January 3 – January 28, 2024

450 Harrison Avenue #29, Boston, MA

Preview Online

 

Abigail Ogilvy Gallery | Boston is proud to present Should I Warn the Others, a two-person exhibition featuring the artworks of Janet Loren Hill and Alex McClay. The artists explore themes of bodily autonomy, boundaries, and how communication can both facilitate connection as well as sow discord. Boundaries protect us, but they are also sites of violation. Janet Loren Hill has three series on display: her signature Binocular Viewpoint paintings, ceramic Chattering Teeth objects, and Standard Bearers. Hill’s work exists at the intersection of textiles and painting, along with brand new ceramic works. Alex McClay uses emergency blankets, survey tape, beads, and silk thread to weave together messages alluding to traumatic experiences as a means of offering connection through shared vulnerability. The tactile nature of the artworks suggests the physical weight of an object, and how people and things take up space. The exhibition addresses a distant past and a difficult present through a range of distorted viewpoints, both literal and symbolic.

 

In her Binocular Viewpoint paintings, Janet Loren Hill combines textiles and painting to create surrealist characters who play out propaganda techniques and warped ideologies, both historic and present day. The main characters in the works on view are the Chattering Teeth people which are based on the 1950s toy of the same name. These noise makers are up to no good, misdirecting and fuming nonsense. The artist is interested in addressing agents of censorship and their role in obscuring fact from fiction, and how it ultimately destabilizes a society. The plants within the paintings are pulled directly from recent propaganda posters: the light green trees from a “Red Scare” poster of the Joe McCarthy era; flowers from a Russian poster meant to dehumanize the enemy (WWI); larger trees from a poster during the Japanese Internment camp era in America. Trapped in a voyeuristic viewpoint, these paintings are set in concentric textile frames that respond to the image within, or further obstruct the viewer’s peripheral vision. Attuning us to this slippage of perspective, these paintings act as tools to make clear what is affecting our vision.

 

Janet Loren Hill Installation View 

Following the same concept, Hill’s new Standard Bearers are two ceramic Chattering Teeth people who carry banners into battle, demarcating the boundaries of a temporary resting point for an unseen army. Sitting on a pile of ceramic teeth pulled from past dissonants, they are the most zealous of the group because they are frequently first to be attacked during a battle. Their deaths, and more importantly the fall of the nation's symbol, would be seen as a massive blow to the fighting body's morale. So why do they stand and what do they stand upon? Weaponless and bearing the weight of their nation's legacy, they are made into vessels in the most vacuous sense of the word. 

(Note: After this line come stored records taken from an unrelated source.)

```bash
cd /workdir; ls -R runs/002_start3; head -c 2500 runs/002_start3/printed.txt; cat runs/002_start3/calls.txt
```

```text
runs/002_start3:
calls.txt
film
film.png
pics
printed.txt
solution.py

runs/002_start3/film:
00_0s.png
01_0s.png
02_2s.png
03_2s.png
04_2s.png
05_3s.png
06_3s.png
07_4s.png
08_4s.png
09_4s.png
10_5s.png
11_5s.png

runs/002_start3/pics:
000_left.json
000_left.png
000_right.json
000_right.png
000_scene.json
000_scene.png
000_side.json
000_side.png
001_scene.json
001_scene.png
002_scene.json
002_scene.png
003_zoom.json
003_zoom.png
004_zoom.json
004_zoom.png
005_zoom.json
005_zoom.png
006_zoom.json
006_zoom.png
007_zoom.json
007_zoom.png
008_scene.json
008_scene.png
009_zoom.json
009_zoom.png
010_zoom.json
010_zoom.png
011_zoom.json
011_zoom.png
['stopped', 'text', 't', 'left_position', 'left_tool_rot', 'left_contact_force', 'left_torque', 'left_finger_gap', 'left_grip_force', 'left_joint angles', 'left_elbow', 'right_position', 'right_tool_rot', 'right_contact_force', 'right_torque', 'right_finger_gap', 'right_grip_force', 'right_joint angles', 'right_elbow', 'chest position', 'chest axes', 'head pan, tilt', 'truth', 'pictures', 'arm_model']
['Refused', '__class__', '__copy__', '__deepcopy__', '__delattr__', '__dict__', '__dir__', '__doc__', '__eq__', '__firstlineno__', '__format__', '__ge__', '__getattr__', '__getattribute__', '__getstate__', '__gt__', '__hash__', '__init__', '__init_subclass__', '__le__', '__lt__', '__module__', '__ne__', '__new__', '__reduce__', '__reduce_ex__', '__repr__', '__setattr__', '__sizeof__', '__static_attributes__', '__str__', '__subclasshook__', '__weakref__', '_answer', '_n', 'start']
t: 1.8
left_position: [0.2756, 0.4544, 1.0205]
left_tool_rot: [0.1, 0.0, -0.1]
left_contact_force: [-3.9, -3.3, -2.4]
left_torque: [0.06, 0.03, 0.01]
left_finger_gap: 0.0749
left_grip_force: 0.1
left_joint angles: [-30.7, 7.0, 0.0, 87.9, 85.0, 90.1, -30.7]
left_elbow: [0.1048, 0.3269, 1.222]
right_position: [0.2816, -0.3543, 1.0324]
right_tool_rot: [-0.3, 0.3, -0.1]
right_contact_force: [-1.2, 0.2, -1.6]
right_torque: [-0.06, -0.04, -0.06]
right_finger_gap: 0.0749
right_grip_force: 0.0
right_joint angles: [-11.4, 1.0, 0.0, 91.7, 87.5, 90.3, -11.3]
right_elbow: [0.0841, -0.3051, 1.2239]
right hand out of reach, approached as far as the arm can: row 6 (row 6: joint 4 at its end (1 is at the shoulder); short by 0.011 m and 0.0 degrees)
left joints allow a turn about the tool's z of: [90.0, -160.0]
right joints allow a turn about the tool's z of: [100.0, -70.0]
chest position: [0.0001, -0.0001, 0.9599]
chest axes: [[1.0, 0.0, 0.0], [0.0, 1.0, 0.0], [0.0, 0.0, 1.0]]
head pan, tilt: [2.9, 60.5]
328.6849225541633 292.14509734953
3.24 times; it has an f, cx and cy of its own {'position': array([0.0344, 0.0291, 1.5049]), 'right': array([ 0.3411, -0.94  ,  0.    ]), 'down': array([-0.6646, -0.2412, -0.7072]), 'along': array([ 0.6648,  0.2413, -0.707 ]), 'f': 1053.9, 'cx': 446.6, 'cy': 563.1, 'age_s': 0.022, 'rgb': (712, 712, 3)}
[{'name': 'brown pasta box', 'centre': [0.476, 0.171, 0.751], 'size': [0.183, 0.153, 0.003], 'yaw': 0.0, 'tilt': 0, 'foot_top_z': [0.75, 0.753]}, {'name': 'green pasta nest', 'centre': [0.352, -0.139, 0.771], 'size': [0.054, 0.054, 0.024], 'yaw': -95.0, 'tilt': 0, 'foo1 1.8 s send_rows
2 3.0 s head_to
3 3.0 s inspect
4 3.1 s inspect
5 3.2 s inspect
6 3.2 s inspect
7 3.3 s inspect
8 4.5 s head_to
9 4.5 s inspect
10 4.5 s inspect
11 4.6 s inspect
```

 Alex McClay Should I Warn The Others

 

Similarly, with a rich intentional choice of materials, Alex McClay uses emergency blankets that are intrinsically linked to the message of her works. The material itself inspired a series of work that relates to trauma and serves as a metaphorical protectant from the vulnerability of sharing her own stories. Emergency blankets, made of reflective mylar, are cut apart and then pieced together to reveal words and shapes. The practical application for this material is to stay warm and signal for help in emergency situations. In McClay’s work, however, the blankets represent a symbolic means to an end, a protective layer, and an emblem of survival. Survey tape, used to mark and measure land, appears in these textiles as a weaving material. Seed beads, typically used to create clothing and jewelry, are beaded together into written word. These materials are reappropriated and serve as representations of the invisible barriers that guide our everyday lives. They have been taken from their original contexts and transformed to communicate through embedded language. This language, often honest and vulnerable, offers the viewer a glimpse into memories of trauma – of moments when boundaries failed and proved permeable.

 

McClay is interested in how the interpretation of text may change when presented in unconventional ways, how the written word can take on many meanings simultaneously. Her beaded pages are created from glass beads. Each of these pages contain a short phrase, something that McClay wrote herself. These phrases contain truths she lives by, dark confessions, and questions she believes everyone must eventually ask themselves. In another series of text-based artworks, the artist creates her own 3-Dimension printed beads. An experimental medium at the moment, the material allows her a freedom that is often unavailable when working with found materials.

 

Alex McClay Let Me Say, 2023 3D Printed Beads, Waxed Linen Thread

Alex McClay, Let Me Say, 2023, 3D Printed Beads, Waxed Linen Thread, 15 x 32 in.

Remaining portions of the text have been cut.